Akan tetapi, serangan terhadap layanan perawatan kesehatan tetap berlanjut tanpa henti. Serangan gencar terjadi di Suriah, Yaman, Irak, Afghanistan, Libya, Sudan Selatan terus berlanjut menyasar pasien dan pekerja kesehatan yang merawat orang yang terluka dan sakit selama konflik bersenjata.

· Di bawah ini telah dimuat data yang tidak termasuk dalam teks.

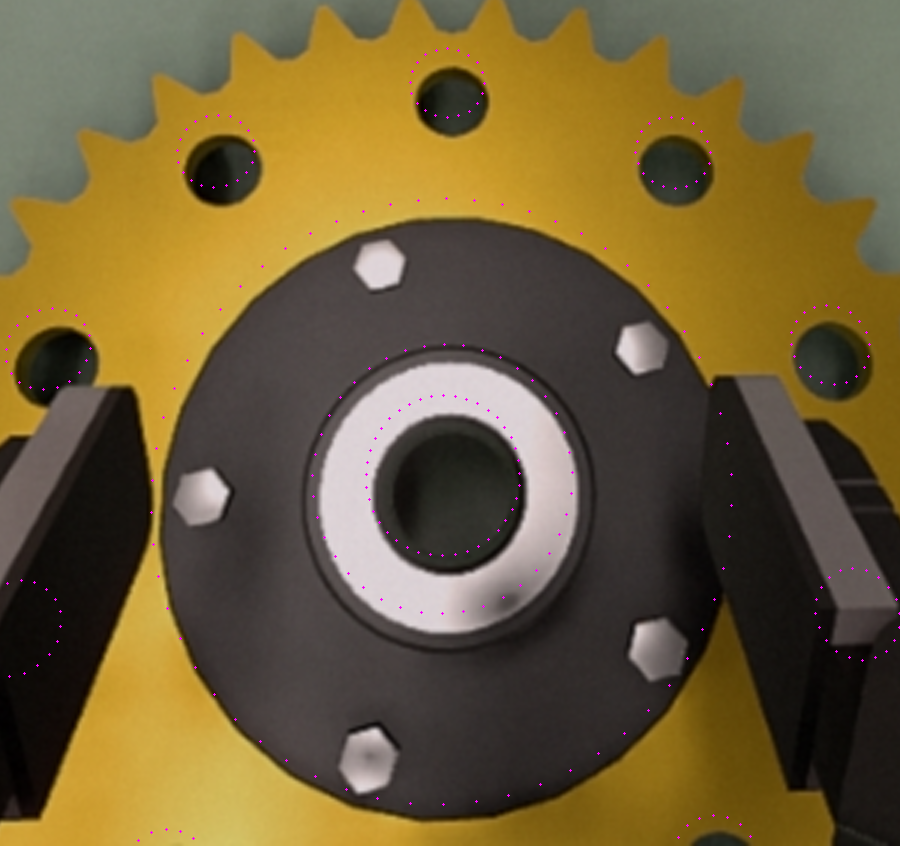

Akibat kekerasan ini, tak terhitung lagi orang yang terbunuh atau cedera. Perempuan yang akan melahirkan tak bisa segera ke rumah sakit karena ambulans menjadi target serangan. Lansia yang menderita penyakit kronis kesulitan mendapat pengobatan, anak-anak tidak bisa mendapat imunisasi yang seharusnya diperoleh.
Bayi-bayi prematur harus keluar dari inkubator setelah serangan udara menyasar rumah sakit, dan para dokter dipaksa menyaksikan pasien mereka tewas karena kehabisan obat. Padahal, tim medis bertanggung jawab merawat semua orang berdasarkan kebutuhan, tidak peduli siapa mereka, atau untuk pihak mana mereka berperang.
Padahal, kata Maria, “dokter yang merawat musuhmu, bukanlah musuhmu.”